Лето у моря — страница 3 из 18

За окном лило вовсю. Эльзе виделись ручейки, быстрые потоки, устремляющиеся в овраги, прорытые восточными грозами. Она прислушивалась к падению нескончаемых струй, словно бы навечно связавших небо и землю, ей казалось, они бьют в ее тело, затопляя его вместе с почвой и деревьями.

Который час? Эльза увидела мерцание огненного глазка противомоскитной спирали, вдохнула источаемый ею запах ладана. Она вновь ощутила в себе покойную силу, свободу, она летела на широких крыльях сквозь пространство и время, от холма к холму, над виноградниками в лощинах, над лесами и известняковой пустошью, в потоке жизни, в минувшем и настоящем. Она беспрепятственно скользила от яви к дремотным грезам, к полуснам, все двери были распахнуты настежь, она ни на что не натыкалась, не срывалась в бездны; тьма и свет рождались из единого источника, тьма рождала жажду света, свет — жажду тьмы, и их чередование наполняло радостью. За холмами и равниной простиралось море — ласковое, надежное, теплое и безбрежное лоно, в котором завязывалась и развязывалась жизнь. Земля, небо, море, время, пространство перекликались между собой, и только неподвижности не существовало. Что такое жизнь и любовь — подъем к истоку или стремление к устью?

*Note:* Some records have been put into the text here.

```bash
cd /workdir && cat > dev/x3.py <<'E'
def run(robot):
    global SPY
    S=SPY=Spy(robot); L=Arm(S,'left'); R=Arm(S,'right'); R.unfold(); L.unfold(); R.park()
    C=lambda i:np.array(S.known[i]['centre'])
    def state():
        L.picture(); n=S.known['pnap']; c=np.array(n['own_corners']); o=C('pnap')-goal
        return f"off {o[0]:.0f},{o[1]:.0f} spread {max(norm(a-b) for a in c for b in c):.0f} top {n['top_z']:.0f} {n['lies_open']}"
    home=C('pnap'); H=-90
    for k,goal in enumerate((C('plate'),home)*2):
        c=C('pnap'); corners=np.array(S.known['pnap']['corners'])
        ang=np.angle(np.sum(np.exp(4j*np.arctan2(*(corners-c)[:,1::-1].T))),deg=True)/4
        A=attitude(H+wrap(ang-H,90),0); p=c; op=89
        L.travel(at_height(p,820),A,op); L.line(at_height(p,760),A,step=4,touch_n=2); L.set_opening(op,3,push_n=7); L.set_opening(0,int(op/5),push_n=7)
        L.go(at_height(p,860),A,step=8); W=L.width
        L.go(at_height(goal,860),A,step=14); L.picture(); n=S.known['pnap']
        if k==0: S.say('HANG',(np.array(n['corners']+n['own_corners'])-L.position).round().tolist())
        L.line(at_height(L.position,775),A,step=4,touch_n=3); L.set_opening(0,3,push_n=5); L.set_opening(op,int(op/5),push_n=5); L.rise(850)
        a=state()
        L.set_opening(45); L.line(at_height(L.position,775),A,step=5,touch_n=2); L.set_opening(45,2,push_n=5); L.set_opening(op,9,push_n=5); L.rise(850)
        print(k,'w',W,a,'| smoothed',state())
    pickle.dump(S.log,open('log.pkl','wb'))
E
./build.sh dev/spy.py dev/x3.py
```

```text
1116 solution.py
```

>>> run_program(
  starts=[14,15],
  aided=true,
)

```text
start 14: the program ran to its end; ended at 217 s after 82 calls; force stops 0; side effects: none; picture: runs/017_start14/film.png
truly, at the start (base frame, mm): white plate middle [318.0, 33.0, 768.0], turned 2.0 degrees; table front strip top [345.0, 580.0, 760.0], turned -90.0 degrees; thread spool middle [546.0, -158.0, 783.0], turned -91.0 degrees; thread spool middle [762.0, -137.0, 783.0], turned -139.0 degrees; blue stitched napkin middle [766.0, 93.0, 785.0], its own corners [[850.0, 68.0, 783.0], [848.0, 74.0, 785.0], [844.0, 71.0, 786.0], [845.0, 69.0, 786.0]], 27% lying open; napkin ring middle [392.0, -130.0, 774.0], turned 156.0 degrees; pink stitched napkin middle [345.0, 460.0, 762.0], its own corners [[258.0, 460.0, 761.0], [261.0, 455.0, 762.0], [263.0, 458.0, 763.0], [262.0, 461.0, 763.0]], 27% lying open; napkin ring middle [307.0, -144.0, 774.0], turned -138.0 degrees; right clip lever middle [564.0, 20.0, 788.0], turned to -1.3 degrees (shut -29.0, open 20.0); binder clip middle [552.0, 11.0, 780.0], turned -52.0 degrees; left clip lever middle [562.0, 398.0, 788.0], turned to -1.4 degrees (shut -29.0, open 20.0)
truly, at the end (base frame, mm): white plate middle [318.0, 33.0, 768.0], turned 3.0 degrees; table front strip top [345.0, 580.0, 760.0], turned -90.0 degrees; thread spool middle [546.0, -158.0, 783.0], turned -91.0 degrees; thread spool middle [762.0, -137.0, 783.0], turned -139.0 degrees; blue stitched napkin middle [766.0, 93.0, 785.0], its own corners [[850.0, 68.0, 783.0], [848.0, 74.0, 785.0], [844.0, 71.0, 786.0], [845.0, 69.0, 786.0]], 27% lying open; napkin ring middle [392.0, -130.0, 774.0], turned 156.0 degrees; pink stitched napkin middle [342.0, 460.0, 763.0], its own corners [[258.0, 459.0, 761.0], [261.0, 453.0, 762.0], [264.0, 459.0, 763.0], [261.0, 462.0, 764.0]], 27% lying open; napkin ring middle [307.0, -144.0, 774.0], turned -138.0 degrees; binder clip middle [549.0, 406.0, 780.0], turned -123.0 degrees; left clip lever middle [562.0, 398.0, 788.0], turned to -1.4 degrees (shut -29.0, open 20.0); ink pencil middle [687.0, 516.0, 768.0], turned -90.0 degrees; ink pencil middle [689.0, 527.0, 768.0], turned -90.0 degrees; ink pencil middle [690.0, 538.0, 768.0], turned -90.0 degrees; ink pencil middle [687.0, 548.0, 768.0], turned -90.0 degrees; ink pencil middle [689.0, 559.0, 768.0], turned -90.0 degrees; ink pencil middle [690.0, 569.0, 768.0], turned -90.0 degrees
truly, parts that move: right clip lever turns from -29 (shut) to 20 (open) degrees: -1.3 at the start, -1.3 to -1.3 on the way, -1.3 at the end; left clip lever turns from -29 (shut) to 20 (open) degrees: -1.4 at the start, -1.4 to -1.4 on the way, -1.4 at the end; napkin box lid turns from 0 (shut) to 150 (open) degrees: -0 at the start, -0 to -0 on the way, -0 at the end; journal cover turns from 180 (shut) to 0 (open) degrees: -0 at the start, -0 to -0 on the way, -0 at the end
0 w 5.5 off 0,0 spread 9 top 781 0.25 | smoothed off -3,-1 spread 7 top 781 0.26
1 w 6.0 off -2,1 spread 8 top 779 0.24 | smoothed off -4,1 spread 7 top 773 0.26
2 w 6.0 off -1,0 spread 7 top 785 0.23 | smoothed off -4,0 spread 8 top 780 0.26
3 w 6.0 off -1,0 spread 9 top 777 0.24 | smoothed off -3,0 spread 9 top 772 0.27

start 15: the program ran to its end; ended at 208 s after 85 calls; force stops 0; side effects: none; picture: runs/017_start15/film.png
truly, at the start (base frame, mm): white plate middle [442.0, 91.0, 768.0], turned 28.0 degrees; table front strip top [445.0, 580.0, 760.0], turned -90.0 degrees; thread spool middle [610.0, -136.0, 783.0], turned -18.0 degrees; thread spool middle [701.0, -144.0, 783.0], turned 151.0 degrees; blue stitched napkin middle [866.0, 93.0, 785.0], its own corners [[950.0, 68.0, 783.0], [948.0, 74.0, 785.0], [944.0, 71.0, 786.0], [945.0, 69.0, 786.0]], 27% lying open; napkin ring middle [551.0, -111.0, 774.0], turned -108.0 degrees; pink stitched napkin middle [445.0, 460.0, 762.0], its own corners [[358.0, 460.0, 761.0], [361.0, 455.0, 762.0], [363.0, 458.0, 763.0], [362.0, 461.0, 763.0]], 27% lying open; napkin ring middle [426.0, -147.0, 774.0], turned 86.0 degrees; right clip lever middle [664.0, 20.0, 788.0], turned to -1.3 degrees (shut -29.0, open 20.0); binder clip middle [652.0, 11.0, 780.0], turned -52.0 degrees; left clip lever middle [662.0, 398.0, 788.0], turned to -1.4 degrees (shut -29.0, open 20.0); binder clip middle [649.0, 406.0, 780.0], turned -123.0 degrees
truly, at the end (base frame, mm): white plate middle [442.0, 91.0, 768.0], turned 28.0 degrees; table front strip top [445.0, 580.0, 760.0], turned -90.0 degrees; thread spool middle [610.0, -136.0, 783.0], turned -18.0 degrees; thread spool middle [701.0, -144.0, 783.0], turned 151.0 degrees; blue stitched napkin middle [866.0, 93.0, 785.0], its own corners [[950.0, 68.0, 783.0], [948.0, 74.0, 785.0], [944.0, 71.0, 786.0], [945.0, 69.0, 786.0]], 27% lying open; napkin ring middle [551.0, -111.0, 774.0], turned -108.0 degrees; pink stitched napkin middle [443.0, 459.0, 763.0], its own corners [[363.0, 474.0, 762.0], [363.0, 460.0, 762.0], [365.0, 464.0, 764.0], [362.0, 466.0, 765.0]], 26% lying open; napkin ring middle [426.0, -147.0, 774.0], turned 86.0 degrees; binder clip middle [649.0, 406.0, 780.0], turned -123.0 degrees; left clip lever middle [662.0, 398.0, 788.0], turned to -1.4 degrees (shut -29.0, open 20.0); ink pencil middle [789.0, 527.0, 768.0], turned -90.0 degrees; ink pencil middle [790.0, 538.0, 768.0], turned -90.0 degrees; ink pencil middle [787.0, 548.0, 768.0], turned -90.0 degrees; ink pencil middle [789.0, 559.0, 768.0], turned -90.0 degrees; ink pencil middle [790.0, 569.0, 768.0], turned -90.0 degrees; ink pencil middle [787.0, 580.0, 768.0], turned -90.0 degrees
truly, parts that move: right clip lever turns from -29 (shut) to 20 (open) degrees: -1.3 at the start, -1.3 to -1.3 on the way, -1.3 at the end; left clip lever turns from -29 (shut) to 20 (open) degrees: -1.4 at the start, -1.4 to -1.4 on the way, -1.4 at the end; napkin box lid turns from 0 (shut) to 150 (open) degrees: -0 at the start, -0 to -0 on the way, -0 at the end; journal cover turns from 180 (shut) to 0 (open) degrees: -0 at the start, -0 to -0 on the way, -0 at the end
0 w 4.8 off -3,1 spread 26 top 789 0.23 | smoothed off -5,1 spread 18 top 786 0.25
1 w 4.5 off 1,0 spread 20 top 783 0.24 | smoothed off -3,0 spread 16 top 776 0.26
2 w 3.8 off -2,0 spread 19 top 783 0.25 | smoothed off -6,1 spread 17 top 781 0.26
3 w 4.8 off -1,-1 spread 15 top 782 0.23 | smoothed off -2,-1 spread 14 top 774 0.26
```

Дождь прекратился, капало с деревьев. Эльза задремывала, начинало светать. Два или три раза прокричали сойки, заставив ее открыть глаза. В высоких окнах стоял пепельный рассвет, бледное небо просвечивало сквозь ветви дерева. Ей вспомнилась пора, когда этот час между ночью и зарей был часом любви и сон настигал ее при первых лучах солнца. Доверчивая плоть безмятежно переходила от наслаждения к дреме, Эльза засыпала, прислушиваясь к биению другого сердца, дыханье в дыханье. Блаженное животное состояние, извечное доверие к верности тел, как будто только мысль — источник страха. Не это ли и есть молодость? Быть, жить в разлуке с собственным телом — не начало ли это смерти?


Гроза почти не оставила следов, земля, казалось, не отвечала за ночные страсти. Небо вновь обрело давно утраченную ясность. В воздухе плавал запах эвкалиптов и лаванды.

Эльза растянула гамак, намокший от дождя, опрокинула холщовые кресла, вытащила на солнце диван, обошла посадки: базилик и эстрагон снова зазеленели.

На пороге появился Пюк. Голышом, как всегда по утрам.

— Привет!

Медор, услышав его голос, подбежал, радостно виляя хвостом.

— Был дождь?

— Очень сильная гроза.

Он кинул взгляд в сторону ложбины.

— Вот здорово, теперь соседские лошади вернутся!

Пюк направился к лаванде; ловить голубых мотыльков было невозможно: слишком много пчел собирало нектар в цветах Ему надоело ждать, и он вернулся к мушмуле, где жили большие трехцветные бабочки — рыже-черно-белые, летали они лениво, но поймать их было трудно из-за защитной окраски. Он поискал гусениц.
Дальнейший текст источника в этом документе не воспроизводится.